Students from the University of Liberia during a field visit. The Malaysian Sime Darby company has awarded a 220,000 hectare concession.
Photo: R. Buntzel

Taking the land without encumbrances

Liberia’s government seeks to put greater emphasis on integrated cash/food crop systems with broad-based farmer participation. However, shortcomings in regulations on land transactions could threaten livelihoods in what is already a vulnerable country.

About 40 per cent of the land in Liberia is now under concessions with companies for producing rubber, palm oil, timber or minerals for exports, most of them foreign-owned corporations with Liberian affiliations. At the same time Liberia being an agrarian society as it is, the country is extremely dependent upon food imports: about 50 per cent of daily calories and 60 per cent of protein intake is imported, according to a UN Food and Agriculture Organization (FAO) estimate. Liberia’s food sector has not yet recovered from 15 years of civil war

The Government of Liberia (GoL) is well aware of this contradiction. That is why it is determined to achieve a transformation of its agricultural sector – defined as follows: “… the conversion of a system characterised by an economically concentrated commercial plantation sector to one in which there is broad-based farmer participation in integrated cash crop/food crop systems. It is essential that the country avoids falling back into old patterns of growth and development based on natural resource extraction industries and a heavily concentrated plantation and commercial agricultural sector.” In spite of this commitment, the Government recently (2008, 2009 and 2010) again granted land concessions on a huge scale to three foreign companies to mainly produce palm oil for the international market.

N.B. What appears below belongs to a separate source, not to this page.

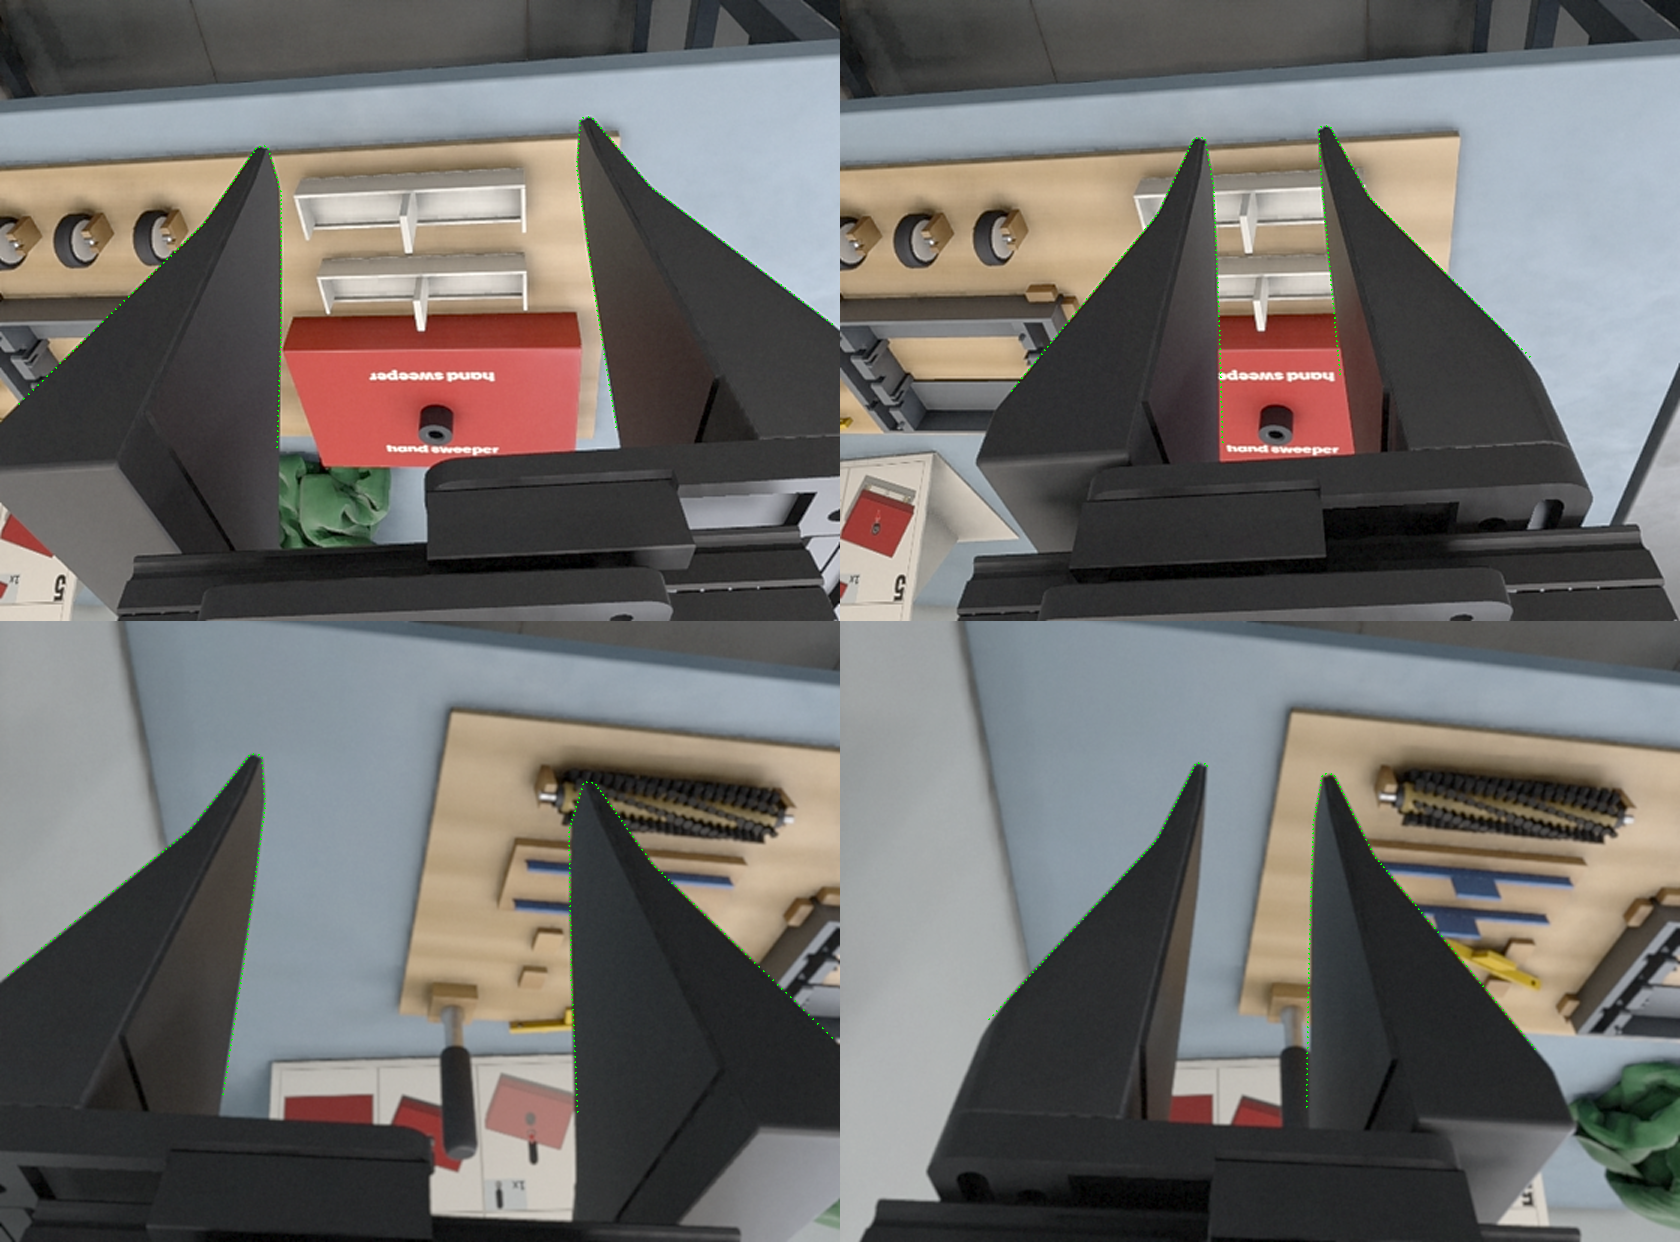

Here, the overarching objective that guides Liberian government policy on the use of natural resources, which can be found in the 2008 Poverty Reduction Strategy (PRS), enters the picture: “The secretive, special deals of the past that benefited a few to the detriment of the majority will be replaced by transparent agreements with fairer terms and stronger mechanisms to ensure the proper distribution and spending of funds and concession revenues will be used to promote public welfare by financing investments in roads, education, health, water and other areas.” Do the new concessions live up to this goal? In order to evaluate this, several teams of students of the College of Agriculture and Forestry from the University of Liberia went out into the areas of the three new plantations. For their interviews in the Project Affected Communities, they used a list of indicators which drew on the wisdom of the “Voluntary Guidelines on Responsible Governance of Tenure of Land, Fisheries and Forests” recently adopted by the FAO. 

The concessions

The objective of the new concessions is to plant oil palm trees in monoculture on large scratches of land (one company also plans to grow rubber trees on 25 % of the land), after clear-cutting a dense bush-forest area. The concessions are made up between the Government of Liberia and multinational leading corporations in the world’s palm oil business. The Malaysian Sime Darby company and the Indonesian Golden Veroleum company were each awarded a 220,000 hectare concession, and the UK/Indian Equatorial Palm Oil (EPO) company got 169,000 ha.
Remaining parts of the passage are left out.